For Olmsted, the buildings were defacing a landscape of sublime
beauty - not only the great waterfalls,
but an entire waterscape.
[Quote: Frederick Law Olmsted] The illumined spray
and mists and fleeting waters, the water-worn rocks,
the rare beauty of the old woods,
the infinitely varied play of light and shadow,
refractions and reflections,
and much else that is indefinable.
[Narration:] Olmsted had laid out a
philosophy of scenic preservation before,
in a report about Yosemite Valley in California.
Great natural scenery, he wrote,
should be preserved from development,
and yet made available for everyone to see.
He now brought this philosophy to bear on Niagara.
[Kowsky:] Niagara Falls
was really the first
big national campaign on behalf of scenic preservation.
Olmsted called it the
"Free Niagara Movement" and it could be in
some ways be seen as the
beginnings of the National Park movement.
[Narration:] In 1879 Olmsted and the Free Niagara
movement submitted a report to the New York legislature
calling for the state to buy the land and tear down the
buildings that surrounded the falls.
The state refused.
So Olmsted began the first national
public-relations campaign for scenic preservation
that had ever taken place in America.
He used tactics that have now become familiar:
public petitions, letters-to-the-editor
and celebrity endorsements,
including the writers Henry James and Thomas Carlisle,
the painter Frederick Church, Justice Oliver Wendell Holmes,
and the future President Grover Cleveland.
In 1885, Olmsted and his supporters won.
New York State bought back the
land along the riverbank,
and the island in the river, above the falls.
The new state reservation would be designed,
of course, by Frederick Olmsted.
And he turned to his old partner,
Calvert Vaux, for help.
[Francis R. Kowsky:] To be sure, their plan of
1887 was never fully implemented,
but the ideals were.
That is, that it should be kept as a natural
site that would be open primarily to pedestrians.

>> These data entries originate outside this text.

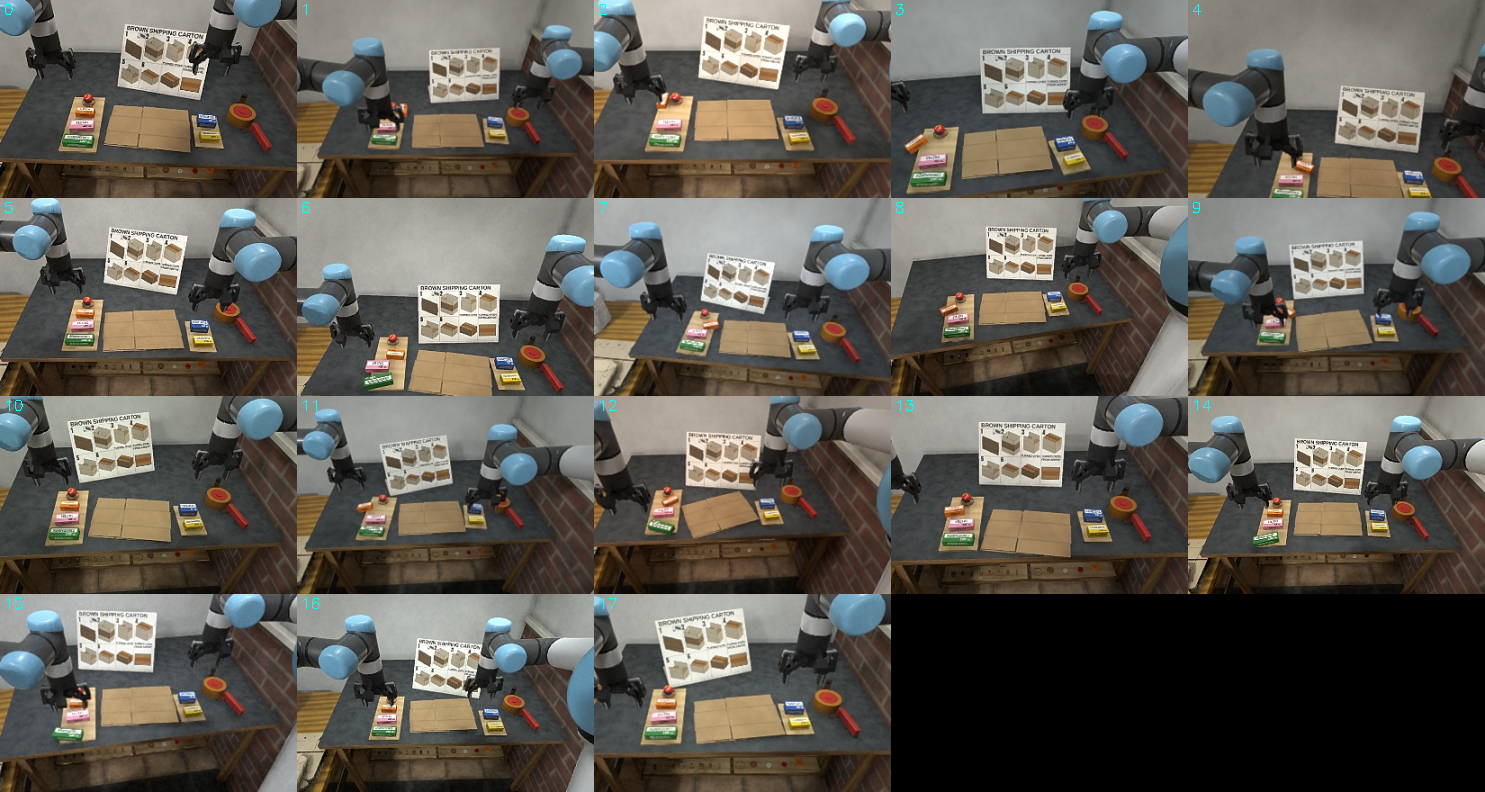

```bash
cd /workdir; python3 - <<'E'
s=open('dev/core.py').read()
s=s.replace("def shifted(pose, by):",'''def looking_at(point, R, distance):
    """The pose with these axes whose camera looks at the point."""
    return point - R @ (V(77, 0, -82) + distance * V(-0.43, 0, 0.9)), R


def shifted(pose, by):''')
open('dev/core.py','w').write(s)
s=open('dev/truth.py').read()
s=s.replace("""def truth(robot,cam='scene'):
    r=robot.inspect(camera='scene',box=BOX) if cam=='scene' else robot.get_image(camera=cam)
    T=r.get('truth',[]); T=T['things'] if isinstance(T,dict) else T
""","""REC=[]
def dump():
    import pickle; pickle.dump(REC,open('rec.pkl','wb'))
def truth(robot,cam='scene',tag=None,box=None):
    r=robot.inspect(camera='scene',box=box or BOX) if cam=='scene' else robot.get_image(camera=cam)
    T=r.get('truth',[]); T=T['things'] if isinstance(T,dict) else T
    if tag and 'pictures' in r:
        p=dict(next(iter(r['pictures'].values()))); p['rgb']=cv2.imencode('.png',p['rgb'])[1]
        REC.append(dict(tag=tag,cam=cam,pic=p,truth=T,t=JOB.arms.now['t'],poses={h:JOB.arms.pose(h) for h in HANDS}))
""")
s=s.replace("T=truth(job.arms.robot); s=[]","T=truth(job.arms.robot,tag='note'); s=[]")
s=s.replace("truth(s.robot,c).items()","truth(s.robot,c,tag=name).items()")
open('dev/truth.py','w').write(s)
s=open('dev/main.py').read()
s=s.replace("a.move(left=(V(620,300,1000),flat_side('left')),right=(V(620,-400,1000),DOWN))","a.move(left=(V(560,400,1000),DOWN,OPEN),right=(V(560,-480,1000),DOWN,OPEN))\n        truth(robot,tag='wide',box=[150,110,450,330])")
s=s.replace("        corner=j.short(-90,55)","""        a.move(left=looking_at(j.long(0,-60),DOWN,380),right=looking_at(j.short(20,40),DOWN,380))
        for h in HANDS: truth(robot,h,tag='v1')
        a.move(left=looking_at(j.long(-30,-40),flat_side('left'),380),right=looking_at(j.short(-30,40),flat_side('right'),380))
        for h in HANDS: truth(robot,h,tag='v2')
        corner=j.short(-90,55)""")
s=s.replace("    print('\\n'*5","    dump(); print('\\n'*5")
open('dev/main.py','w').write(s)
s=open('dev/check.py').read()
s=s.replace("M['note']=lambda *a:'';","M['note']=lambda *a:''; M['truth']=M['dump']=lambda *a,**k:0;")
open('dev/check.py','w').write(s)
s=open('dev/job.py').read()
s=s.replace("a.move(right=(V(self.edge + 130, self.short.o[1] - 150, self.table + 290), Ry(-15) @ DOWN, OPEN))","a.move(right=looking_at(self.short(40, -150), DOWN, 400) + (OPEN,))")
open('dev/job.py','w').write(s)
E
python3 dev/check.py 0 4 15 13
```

What he wanted people to see there
was mostly the beauty of the waterscape.
The falls, of course, but he even
thought the rapids were more impressive and
compelling than the falls, and he
wanted people to have easy viewing access.
The gem of the Niagara Falls State Park is Goat Island,
and to Olmsted and Vaux that in fact was
in fact the most beautiful part.
Areas of it are as they would have known it,
especially the Three Sister Islands.
You can walk out onto the third island the way Olmsted
and Vaux could have and see the rushing rapids coming on.
And if the mist is rising at the right angle,
you don't see the casinos and the
towers on the Canadian side and for a brief
period you could put yourself back in time.
Olmsted would work in Buffalo for three decades.
After his retirement his sons carried on his business.
He and his successors really had a
great role in shaping the city of Buffalo.
[Narration:] But over the years,
parts of the Olmsted system were changed.
Much of the Front, the park along the river,
became a traffic plaza.
On the east side of Buffalo,
bulldozers reduced the once-elegant
Humboldt Parkway to a commuter freeway.
It was called Progress.
But more recently, another kind of
progress came to Buffalo - a grassroots community
group that would become the Buffalo
Olmsted Parks Conservancy was formed in 1978.
The Conservancy now manages and
protects all of the Olmsted parks in Buffalo,
in a public-private partnership with the city.
Well over a million people visit these parks each year.
[Quote:] A park is a work of art,
designed to produce certain effects upon the mind of men.
The purpose of parks is to provide a feeling
of relief experienced by those
entering it on escaping from the cramped,
confined, and controlling
circumstances of the streets and towns.
In other words, a sense of
enlarged freedom is to all and all times
the most certain value and gratification
afforded by a park. Frederick Law Olmsted.